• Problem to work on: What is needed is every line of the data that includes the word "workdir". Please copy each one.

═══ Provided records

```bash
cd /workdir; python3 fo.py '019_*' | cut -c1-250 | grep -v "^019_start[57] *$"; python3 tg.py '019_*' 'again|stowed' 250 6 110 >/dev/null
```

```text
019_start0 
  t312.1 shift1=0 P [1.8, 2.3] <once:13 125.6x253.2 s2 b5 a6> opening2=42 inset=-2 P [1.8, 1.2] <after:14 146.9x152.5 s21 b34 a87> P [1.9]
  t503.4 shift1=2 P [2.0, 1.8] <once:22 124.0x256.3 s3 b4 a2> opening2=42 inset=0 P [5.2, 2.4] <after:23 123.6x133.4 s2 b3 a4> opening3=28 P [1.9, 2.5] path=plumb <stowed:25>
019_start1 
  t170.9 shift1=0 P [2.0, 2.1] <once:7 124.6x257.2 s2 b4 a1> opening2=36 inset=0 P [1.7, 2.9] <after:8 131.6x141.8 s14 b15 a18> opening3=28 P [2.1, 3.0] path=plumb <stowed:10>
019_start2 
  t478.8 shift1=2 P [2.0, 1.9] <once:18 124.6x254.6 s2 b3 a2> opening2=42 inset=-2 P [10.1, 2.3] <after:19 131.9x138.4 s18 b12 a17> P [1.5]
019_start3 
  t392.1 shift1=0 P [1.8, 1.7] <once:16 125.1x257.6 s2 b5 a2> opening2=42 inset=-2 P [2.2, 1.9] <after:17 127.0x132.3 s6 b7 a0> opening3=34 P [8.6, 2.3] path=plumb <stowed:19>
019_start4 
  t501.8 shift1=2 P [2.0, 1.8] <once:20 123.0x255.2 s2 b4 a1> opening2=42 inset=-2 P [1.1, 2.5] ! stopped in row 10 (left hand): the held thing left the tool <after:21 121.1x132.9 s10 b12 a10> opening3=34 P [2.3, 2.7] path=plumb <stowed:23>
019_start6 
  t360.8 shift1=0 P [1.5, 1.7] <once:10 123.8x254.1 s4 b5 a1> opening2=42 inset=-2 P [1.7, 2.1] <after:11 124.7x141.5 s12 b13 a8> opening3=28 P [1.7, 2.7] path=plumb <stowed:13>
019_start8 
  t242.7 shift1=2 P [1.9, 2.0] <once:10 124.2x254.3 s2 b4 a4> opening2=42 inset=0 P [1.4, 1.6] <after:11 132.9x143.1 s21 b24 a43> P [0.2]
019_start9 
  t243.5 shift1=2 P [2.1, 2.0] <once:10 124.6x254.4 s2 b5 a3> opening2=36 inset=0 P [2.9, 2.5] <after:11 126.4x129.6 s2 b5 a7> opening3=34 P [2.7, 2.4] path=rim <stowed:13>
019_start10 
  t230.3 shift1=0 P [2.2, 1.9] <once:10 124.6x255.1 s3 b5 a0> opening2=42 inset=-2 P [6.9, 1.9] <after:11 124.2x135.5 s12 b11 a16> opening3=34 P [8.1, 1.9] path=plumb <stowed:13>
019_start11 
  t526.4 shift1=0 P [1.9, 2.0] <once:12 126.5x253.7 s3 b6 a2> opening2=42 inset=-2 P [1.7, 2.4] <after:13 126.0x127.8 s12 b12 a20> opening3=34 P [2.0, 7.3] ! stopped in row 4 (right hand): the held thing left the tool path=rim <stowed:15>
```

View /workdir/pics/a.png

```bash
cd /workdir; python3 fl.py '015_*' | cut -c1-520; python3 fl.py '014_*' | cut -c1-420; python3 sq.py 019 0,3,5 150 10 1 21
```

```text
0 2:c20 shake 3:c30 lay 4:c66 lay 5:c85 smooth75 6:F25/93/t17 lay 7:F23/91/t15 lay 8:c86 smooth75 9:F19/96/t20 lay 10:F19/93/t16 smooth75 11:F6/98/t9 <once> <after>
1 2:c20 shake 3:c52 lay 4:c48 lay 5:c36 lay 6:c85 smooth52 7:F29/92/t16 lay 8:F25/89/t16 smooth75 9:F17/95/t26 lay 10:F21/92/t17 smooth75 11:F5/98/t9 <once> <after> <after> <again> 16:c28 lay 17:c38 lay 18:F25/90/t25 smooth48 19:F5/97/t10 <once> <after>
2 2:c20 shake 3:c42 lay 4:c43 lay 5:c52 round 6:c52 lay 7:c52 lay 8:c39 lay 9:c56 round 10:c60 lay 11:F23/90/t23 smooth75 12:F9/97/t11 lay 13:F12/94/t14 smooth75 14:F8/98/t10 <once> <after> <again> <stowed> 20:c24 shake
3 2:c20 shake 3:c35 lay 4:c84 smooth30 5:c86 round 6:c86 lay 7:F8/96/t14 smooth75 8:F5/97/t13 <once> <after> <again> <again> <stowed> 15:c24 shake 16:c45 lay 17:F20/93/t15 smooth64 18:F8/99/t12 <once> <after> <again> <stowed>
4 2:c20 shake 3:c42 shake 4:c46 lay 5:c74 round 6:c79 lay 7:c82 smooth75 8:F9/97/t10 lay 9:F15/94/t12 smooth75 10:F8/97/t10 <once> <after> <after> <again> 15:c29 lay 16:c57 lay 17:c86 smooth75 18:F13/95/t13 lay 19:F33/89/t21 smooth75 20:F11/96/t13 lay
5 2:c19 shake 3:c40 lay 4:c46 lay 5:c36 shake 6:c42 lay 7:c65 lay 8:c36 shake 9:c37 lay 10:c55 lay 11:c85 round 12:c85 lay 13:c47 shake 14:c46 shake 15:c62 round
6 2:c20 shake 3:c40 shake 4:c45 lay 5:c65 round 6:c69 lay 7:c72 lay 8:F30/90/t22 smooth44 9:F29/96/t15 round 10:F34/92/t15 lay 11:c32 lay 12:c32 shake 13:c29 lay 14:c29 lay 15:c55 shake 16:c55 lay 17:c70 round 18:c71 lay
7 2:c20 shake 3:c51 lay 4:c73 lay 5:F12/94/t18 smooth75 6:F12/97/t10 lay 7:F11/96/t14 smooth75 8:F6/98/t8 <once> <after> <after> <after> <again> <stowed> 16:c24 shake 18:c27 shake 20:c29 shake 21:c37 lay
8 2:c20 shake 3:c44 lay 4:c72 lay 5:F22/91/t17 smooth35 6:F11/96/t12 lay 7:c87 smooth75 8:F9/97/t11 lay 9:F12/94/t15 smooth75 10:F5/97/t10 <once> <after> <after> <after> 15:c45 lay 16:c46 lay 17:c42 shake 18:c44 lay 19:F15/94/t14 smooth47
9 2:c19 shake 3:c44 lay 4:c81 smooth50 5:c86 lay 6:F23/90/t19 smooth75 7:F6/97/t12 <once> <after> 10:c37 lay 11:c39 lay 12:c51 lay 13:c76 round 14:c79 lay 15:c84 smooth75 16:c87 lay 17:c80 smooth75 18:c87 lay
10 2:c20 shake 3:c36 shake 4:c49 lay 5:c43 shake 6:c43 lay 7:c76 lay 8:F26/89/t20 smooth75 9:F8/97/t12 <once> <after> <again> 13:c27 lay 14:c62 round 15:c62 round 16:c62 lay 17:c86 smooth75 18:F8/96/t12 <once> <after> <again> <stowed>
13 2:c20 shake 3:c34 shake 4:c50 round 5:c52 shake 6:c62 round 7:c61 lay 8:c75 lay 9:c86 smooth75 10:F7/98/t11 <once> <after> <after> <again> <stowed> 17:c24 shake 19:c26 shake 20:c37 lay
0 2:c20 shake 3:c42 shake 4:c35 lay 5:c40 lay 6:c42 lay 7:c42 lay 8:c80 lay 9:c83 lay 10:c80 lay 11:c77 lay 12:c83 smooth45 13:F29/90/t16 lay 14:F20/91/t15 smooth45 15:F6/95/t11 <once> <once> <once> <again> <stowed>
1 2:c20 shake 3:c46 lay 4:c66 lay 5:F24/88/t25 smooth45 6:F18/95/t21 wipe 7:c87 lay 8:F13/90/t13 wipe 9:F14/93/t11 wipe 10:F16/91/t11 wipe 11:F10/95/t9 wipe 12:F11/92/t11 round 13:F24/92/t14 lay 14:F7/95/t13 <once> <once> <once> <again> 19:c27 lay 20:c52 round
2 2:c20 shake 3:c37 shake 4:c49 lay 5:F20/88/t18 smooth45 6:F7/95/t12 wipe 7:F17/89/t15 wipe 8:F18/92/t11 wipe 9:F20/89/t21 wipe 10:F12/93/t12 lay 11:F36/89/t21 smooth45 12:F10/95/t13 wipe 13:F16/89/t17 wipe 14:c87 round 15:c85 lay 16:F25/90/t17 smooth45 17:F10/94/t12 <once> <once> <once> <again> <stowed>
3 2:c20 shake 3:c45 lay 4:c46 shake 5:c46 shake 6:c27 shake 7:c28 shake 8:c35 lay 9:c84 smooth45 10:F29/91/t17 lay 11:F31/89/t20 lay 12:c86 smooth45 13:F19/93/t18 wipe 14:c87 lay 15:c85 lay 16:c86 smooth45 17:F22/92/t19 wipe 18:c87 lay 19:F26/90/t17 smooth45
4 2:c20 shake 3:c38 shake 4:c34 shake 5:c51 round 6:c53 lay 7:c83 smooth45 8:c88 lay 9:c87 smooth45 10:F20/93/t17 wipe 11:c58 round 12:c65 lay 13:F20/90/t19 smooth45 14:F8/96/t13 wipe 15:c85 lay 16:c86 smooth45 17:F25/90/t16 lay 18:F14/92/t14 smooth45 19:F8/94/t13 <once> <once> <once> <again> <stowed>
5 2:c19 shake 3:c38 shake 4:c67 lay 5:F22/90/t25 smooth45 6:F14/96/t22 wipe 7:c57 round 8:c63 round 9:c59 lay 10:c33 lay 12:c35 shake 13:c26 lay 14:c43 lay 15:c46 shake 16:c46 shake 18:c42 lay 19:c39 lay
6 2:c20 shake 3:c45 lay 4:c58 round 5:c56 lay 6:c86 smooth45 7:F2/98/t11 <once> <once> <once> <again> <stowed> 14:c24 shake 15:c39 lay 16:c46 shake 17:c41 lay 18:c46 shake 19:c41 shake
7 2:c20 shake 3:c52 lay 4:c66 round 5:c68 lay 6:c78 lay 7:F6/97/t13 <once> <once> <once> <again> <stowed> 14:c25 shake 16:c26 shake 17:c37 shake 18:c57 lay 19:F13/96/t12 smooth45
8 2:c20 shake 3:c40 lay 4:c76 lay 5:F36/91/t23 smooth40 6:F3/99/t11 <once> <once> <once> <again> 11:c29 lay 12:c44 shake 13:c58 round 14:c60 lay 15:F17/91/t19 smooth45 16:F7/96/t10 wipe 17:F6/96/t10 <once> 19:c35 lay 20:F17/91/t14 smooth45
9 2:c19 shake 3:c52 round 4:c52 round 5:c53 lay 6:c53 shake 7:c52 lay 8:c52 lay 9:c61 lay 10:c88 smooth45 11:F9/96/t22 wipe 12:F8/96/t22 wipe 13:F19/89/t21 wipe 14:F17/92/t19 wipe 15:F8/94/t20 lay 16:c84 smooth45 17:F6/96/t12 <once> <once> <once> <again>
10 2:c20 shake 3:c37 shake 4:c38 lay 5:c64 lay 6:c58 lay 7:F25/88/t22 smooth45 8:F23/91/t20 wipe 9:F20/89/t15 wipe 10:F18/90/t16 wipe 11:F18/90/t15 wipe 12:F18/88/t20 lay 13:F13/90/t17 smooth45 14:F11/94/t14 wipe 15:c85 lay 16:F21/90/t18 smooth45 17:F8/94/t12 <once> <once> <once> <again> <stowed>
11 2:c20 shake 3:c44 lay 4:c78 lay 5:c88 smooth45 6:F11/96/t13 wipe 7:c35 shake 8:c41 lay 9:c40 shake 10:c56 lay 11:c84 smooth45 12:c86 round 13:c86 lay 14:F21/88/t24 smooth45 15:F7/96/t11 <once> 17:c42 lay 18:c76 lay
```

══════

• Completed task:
cd /workdir; python3 fo.py '019_*' | cut -c1-250 | grep -v "^019_start[57] *$"; python3 tg.py '019_*' 'again|stowed' 250 6 110 >/dev/null
View /workdir/pics/a.png
cd /workdir; python3 fl.py '015_*' | cut -c1-520; python3 fl.py '014_*' | cut -c1-420; python3 sq.py 019 0,3,5 150 10 1 21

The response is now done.